No need to duck! Watch an underwater volcano erupt in this video shot by OSU researchers.

Video Clip

The eruption, caught on video by an international team that included OSU researchers, spewed a “pulsating, opaque, yellowish smoky plume” because it was loaded with droplets of molten sulfur, the scientists from the United States, Japan and Canada wrote in the May 2006 issue of Nature. The images, some taken just 10 feet from the crater by an underwater robot named Jason II, showed roiling clouds of ash and sulfur bursting again and again from the crater, tossing huge chunks of rock around like beach balls.

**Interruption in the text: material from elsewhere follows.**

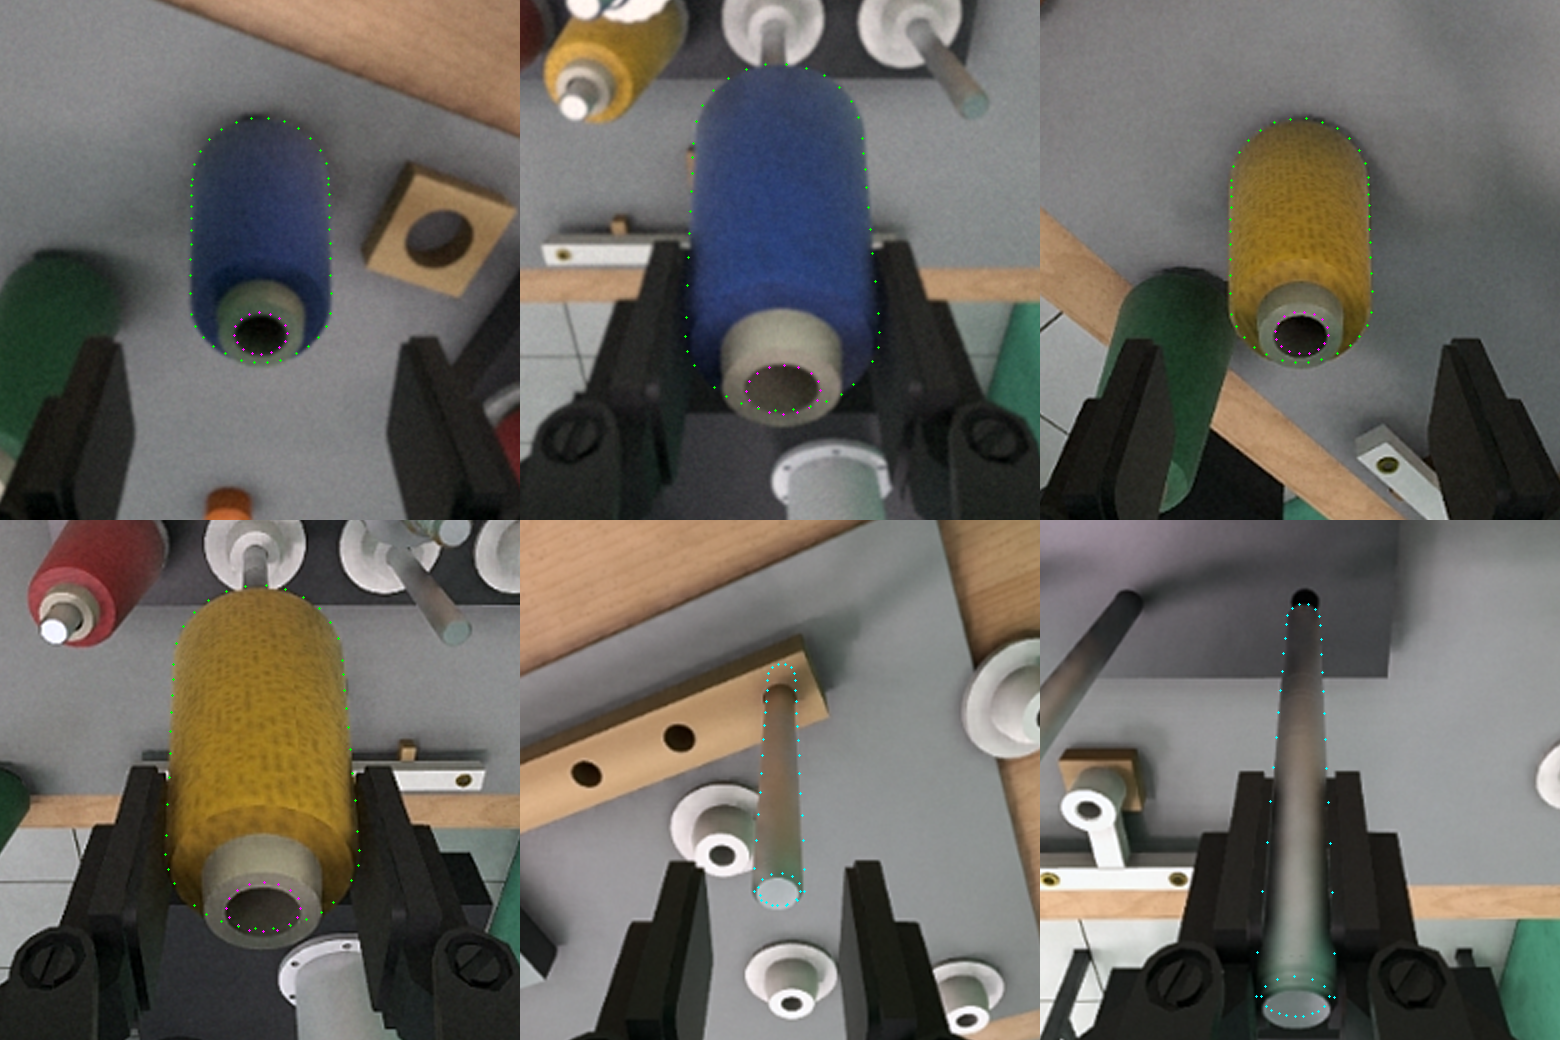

All of this happened in the sunless, 1,800-foot depths near the Mariana Islands. Illuminated eerily by the robot’s search light were “characteristics unlike any known hydrothermal plume,” reported Chadwick and Robert Embley of OSU’s Hatfield Marine Science Center. The adjunct professors in OSU’s College of Oceanic and Atmospheric Sciences visited the sulfurous crater — dubbed Brimstone Pit — on expeditions between 2004 and 2006. They were funded by the National Oceanic and Atmospheric Administration, the Canadian Natural Sciences and Engineering Research Council and the Japanese Agency for Marine-Earth Science and Technology.

The findings will help scientists better understand terrestrial volcanoes, such as those in the Cascade Range.